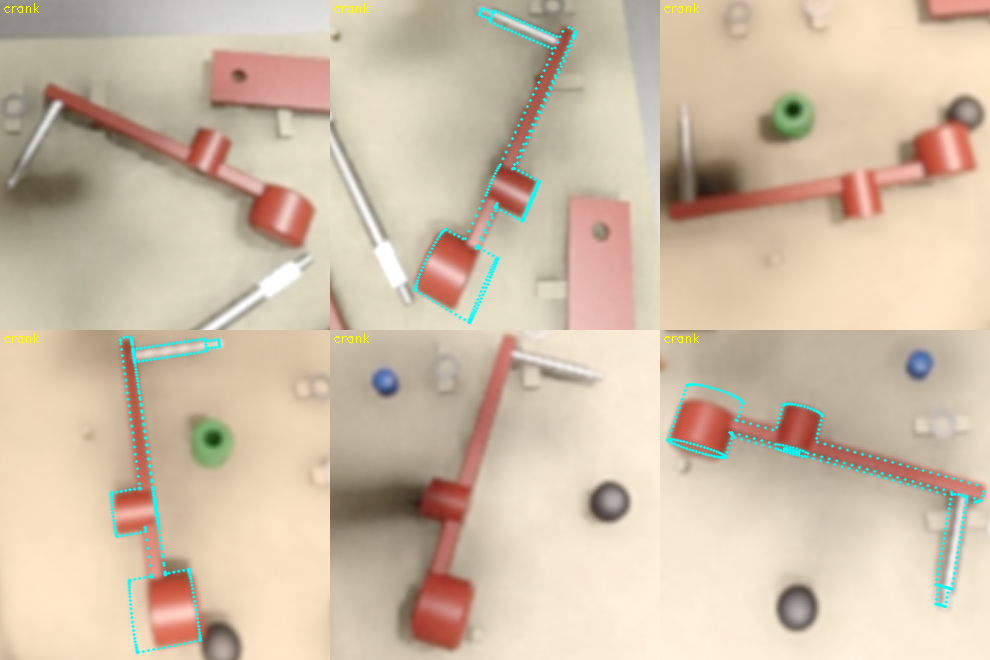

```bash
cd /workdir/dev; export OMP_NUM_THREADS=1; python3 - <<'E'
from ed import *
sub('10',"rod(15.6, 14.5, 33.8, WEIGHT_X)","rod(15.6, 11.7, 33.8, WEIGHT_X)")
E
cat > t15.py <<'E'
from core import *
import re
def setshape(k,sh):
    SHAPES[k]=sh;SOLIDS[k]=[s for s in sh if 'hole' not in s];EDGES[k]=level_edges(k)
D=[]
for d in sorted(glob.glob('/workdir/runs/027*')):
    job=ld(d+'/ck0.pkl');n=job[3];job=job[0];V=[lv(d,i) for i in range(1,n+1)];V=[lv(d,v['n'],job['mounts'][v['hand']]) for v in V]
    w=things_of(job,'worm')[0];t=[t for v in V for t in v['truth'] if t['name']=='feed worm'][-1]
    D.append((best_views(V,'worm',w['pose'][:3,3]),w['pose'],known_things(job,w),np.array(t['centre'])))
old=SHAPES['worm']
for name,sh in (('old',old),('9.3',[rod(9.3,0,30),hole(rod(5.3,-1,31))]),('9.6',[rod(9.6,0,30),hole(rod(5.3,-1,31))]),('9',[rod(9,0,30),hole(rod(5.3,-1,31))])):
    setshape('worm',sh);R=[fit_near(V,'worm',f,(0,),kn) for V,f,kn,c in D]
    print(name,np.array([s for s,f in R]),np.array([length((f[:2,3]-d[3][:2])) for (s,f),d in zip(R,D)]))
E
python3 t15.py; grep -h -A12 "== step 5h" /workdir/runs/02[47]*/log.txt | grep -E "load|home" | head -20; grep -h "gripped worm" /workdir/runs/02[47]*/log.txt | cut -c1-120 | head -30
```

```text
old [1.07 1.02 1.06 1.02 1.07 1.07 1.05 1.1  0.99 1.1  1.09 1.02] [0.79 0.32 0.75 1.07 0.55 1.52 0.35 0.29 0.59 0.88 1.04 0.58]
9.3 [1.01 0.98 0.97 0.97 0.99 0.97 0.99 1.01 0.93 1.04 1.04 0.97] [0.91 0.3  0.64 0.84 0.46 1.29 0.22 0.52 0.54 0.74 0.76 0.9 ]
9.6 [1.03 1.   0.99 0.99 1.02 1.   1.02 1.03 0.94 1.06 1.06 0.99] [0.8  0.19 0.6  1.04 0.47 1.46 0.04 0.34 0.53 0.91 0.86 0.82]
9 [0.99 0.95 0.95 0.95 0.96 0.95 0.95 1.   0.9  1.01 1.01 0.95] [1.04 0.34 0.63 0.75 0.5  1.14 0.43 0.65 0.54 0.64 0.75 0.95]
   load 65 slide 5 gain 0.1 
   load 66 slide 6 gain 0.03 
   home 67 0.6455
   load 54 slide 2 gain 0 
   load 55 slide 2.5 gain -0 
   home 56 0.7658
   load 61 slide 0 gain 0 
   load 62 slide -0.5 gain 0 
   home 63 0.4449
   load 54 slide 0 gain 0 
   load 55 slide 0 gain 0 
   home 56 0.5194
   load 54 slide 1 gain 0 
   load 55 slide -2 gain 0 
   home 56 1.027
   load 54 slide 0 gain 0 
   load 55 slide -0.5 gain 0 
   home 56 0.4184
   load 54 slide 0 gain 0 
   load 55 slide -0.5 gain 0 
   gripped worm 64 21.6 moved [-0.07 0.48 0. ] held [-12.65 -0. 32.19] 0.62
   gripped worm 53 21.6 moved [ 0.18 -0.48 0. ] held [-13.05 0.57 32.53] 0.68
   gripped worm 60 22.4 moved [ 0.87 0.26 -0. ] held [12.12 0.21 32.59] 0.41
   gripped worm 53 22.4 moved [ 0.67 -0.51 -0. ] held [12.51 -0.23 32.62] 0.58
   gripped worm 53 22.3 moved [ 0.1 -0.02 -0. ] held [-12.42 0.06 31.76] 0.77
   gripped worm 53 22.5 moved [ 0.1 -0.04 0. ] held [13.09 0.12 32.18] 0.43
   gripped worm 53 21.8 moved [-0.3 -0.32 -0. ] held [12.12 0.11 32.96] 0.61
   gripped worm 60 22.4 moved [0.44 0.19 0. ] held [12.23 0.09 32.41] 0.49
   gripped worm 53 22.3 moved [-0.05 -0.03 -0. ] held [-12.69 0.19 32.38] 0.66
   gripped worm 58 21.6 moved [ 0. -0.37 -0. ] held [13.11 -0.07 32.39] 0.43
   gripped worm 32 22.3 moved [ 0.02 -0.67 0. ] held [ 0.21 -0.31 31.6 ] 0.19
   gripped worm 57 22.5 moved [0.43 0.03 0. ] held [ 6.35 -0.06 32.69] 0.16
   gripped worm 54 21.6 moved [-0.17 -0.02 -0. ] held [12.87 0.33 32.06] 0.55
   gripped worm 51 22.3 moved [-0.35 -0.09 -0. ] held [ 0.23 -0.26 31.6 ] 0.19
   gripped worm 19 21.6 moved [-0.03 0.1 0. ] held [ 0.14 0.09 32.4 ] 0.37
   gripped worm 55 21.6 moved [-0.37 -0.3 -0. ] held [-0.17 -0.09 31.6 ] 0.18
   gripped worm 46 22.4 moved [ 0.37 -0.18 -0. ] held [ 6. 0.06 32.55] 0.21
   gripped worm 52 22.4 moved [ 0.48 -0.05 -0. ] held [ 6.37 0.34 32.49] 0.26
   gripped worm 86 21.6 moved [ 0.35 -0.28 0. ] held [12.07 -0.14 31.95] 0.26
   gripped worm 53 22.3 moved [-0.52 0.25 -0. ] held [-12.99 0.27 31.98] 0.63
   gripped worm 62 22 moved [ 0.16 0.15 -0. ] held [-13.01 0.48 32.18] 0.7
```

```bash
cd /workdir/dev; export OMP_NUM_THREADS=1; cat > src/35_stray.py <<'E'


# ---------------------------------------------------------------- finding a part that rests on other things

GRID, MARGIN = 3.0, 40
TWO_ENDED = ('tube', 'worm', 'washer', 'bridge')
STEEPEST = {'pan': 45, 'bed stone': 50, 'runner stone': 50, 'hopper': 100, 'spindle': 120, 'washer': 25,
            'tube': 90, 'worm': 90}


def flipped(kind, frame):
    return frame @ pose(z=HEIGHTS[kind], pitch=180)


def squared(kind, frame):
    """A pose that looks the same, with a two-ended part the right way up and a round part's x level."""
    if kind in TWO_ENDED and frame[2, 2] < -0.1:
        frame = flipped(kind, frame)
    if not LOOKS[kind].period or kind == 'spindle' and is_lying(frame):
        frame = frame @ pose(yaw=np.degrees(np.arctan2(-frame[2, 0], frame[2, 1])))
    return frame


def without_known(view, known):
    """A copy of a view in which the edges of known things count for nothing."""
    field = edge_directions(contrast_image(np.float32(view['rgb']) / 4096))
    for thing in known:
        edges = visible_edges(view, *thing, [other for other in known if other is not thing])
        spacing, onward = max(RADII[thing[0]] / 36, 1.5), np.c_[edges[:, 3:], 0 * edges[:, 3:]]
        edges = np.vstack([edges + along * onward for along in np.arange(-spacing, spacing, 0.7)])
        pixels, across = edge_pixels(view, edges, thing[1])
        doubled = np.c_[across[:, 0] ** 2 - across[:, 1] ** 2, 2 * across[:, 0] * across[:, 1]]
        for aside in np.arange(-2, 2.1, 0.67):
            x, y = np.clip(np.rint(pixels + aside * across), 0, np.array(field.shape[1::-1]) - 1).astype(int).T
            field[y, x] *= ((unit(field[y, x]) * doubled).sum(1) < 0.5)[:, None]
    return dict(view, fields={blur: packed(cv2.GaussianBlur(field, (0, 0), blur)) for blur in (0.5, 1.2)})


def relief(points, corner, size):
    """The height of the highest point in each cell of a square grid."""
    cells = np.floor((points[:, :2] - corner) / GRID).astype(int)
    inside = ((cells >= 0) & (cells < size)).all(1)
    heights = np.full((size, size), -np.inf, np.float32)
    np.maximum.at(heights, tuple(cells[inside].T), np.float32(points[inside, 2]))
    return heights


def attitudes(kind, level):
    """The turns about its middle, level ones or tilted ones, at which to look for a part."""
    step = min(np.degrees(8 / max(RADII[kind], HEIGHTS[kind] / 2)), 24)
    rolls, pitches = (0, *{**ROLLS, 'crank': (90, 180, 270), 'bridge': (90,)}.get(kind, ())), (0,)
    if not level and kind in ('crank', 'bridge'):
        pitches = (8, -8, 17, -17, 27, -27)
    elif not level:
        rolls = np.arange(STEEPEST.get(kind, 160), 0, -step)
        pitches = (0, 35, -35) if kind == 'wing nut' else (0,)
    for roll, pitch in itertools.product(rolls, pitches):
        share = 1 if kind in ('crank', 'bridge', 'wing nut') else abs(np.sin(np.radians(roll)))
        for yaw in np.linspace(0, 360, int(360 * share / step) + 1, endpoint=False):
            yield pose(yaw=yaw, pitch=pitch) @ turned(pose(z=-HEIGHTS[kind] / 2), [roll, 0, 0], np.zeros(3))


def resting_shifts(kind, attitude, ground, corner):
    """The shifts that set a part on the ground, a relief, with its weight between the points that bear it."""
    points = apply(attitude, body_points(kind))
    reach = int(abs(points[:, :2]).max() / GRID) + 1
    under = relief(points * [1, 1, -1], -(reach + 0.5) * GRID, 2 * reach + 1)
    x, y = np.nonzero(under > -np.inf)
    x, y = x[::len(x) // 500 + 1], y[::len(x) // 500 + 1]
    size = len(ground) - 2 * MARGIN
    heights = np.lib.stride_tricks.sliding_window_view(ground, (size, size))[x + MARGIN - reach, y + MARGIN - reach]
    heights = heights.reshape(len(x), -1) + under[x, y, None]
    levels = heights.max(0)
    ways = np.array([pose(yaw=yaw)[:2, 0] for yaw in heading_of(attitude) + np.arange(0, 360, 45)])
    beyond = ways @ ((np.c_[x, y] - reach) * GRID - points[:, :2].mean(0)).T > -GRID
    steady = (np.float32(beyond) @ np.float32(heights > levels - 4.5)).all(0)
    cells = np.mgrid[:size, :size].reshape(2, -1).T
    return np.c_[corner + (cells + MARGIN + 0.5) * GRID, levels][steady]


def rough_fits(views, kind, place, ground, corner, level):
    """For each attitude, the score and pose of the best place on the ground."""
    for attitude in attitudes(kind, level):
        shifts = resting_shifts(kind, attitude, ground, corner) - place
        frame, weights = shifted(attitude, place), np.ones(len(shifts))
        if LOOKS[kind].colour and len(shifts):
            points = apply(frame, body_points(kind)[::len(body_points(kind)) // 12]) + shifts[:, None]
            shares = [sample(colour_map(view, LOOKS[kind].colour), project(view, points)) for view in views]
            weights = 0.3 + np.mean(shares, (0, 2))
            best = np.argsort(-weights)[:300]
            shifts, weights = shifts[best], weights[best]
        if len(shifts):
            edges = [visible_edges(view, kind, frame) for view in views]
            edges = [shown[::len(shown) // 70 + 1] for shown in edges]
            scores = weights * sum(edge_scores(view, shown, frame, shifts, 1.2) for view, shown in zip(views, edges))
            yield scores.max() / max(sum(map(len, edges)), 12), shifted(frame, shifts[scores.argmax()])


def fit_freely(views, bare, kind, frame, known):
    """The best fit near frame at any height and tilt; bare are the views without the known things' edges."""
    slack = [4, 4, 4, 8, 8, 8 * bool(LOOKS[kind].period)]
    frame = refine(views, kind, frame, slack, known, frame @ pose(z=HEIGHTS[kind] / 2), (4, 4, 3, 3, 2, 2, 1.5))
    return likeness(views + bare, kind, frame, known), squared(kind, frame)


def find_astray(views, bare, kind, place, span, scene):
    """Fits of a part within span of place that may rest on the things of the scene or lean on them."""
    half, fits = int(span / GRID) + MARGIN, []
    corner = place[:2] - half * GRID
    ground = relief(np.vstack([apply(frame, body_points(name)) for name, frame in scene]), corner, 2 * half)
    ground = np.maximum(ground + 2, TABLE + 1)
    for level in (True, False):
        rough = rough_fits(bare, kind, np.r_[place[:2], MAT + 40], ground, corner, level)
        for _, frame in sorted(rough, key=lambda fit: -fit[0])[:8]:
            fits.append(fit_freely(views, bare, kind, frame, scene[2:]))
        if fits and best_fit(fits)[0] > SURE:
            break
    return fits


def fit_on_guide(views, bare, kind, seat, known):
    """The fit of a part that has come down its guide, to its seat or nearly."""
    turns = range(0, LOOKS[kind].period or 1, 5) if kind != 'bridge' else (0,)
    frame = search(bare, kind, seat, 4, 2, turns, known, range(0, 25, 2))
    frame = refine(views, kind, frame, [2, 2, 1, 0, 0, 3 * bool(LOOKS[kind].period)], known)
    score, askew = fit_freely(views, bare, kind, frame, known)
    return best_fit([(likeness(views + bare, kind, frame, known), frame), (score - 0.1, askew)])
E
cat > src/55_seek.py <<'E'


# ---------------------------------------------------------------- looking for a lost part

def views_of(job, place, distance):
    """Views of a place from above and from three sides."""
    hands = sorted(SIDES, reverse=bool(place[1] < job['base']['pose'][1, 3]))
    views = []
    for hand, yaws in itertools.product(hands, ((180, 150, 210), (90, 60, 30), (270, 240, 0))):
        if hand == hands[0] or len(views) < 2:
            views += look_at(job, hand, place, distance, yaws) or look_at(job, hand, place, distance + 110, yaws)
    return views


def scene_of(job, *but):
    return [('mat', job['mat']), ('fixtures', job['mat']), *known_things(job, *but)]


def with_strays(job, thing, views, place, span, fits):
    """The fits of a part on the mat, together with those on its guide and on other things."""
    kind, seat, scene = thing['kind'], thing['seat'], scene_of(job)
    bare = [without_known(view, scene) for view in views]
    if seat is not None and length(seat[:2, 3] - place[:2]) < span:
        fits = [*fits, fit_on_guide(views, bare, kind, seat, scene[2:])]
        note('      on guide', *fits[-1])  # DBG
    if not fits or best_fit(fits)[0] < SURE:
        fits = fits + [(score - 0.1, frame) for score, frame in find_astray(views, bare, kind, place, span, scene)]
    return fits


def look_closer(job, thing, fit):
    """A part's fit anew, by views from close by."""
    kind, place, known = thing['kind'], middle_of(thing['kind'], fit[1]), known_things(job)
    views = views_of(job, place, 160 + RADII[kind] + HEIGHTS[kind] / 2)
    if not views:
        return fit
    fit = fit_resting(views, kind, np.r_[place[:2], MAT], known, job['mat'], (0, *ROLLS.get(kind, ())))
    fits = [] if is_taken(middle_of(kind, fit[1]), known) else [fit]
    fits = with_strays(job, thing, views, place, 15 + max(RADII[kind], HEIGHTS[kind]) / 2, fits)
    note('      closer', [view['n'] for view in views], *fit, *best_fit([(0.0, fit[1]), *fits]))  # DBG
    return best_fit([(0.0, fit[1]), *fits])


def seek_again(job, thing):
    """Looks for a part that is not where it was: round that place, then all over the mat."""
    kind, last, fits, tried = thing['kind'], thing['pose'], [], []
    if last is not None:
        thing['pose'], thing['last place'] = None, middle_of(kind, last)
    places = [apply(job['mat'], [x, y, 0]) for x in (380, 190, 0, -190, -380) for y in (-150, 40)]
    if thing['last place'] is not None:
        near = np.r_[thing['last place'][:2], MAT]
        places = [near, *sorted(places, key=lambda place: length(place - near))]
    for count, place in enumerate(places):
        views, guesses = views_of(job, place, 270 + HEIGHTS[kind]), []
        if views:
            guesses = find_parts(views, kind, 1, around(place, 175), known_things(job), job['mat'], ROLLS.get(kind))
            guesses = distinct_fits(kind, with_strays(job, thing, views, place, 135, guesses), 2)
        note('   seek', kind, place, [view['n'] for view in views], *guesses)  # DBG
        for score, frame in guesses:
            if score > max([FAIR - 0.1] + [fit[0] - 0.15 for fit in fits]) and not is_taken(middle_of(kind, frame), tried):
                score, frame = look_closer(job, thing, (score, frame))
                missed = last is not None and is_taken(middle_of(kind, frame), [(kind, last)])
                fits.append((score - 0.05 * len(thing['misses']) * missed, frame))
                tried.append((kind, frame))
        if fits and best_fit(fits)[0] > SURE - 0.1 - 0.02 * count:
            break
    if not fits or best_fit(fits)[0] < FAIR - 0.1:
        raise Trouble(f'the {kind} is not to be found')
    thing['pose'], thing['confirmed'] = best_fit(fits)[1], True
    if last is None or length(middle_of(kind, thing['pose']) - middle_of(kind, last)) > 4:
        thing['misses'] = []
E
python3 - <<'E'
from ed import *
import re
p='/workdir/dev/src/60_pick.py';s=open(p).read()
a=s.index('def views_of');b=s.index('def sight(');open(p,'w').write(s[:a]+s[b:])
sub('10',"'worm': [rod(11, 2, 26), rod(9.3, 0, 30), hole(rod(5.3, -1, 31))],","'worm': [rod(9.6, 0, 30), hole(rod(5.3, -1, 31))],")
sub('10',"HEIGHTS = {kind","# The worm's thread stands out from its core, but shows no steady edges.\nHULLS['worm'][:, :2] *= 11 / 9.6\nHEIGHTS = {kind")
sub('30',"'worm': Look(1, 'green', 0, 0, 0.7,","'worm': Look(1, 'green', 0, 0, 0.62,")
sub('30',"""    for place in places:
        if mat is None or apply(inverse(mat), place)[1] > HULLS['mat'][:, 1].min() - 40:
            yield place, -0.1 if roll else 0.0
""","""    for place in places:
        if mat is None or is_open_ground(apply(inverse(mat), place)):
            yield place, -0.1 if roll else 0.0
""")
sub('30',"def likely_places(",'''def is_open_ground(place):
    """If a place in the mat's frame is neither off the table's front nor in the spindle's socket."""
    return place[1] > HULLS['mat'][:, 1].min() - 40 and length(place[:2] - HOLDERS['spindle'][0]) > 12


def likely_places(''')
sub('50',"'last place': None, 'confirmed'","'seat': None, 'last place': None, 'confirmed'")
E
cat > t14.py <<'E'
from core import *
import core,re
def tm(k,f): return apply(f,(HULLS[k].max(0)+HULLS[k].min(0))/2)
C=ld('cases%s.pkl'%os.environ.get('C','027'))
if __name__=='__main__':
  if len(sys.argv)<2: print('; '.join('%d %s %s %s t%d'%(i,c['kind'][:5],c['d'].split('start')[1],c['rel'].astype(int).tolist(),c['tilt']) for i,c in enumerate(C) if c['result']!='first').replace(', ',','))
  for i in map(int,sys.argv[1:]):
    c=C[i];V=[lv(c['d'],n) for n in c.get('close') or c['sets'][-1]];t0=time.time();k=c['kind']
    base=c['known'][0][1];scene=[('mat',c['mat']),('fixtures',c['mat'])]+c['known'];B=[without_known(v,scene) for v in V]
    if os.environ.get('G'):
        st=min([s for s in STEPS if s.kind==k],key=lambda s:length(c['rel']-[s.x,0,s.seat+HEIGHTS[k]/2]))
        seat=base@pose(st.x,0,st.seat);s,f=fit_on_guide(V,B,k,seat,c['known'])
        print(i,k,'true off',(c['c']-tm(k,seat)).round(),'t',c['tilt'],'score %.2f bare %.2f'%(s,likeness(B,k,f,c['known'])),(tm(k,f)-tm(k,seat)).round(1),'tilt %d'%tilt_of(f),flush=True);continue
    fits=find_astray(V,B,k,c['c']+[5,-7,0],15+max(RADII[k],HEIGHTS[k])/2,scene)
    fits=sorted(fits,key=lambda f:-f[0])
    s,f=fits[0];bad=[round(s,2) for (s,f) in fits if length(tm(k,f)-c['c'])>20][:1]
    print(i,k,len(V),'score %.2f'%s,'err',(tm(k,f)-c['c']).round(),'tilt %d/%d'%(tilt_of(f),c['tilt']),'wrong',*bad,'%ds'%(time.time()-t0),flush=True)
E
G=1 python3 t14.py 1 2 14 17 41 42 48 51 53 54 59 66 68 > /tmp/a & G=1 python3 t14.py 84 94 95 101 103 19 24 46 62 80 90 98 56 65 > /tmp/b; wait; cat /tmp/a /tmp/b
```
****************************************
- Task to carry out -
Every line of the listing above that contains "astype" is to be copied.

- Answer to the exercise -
            x, y = np.clip(np.rint(pixels + aside * across), 0, np.array(field.shape[1::-1]) - 1).astype(int).T
    cells = np.floor((points[:, :2] - corner) / GRID).astype(int)
  if len(sys.argv)<2: print('; '.join('%d %s %s %s t%d'%(i,c['kind'][:5],c['d'].split('start')[1],c['rel'].astype(int).tolist(),c['tilt']) for i,c in enumerate(C) if c['result']!='first').replace(', ',','))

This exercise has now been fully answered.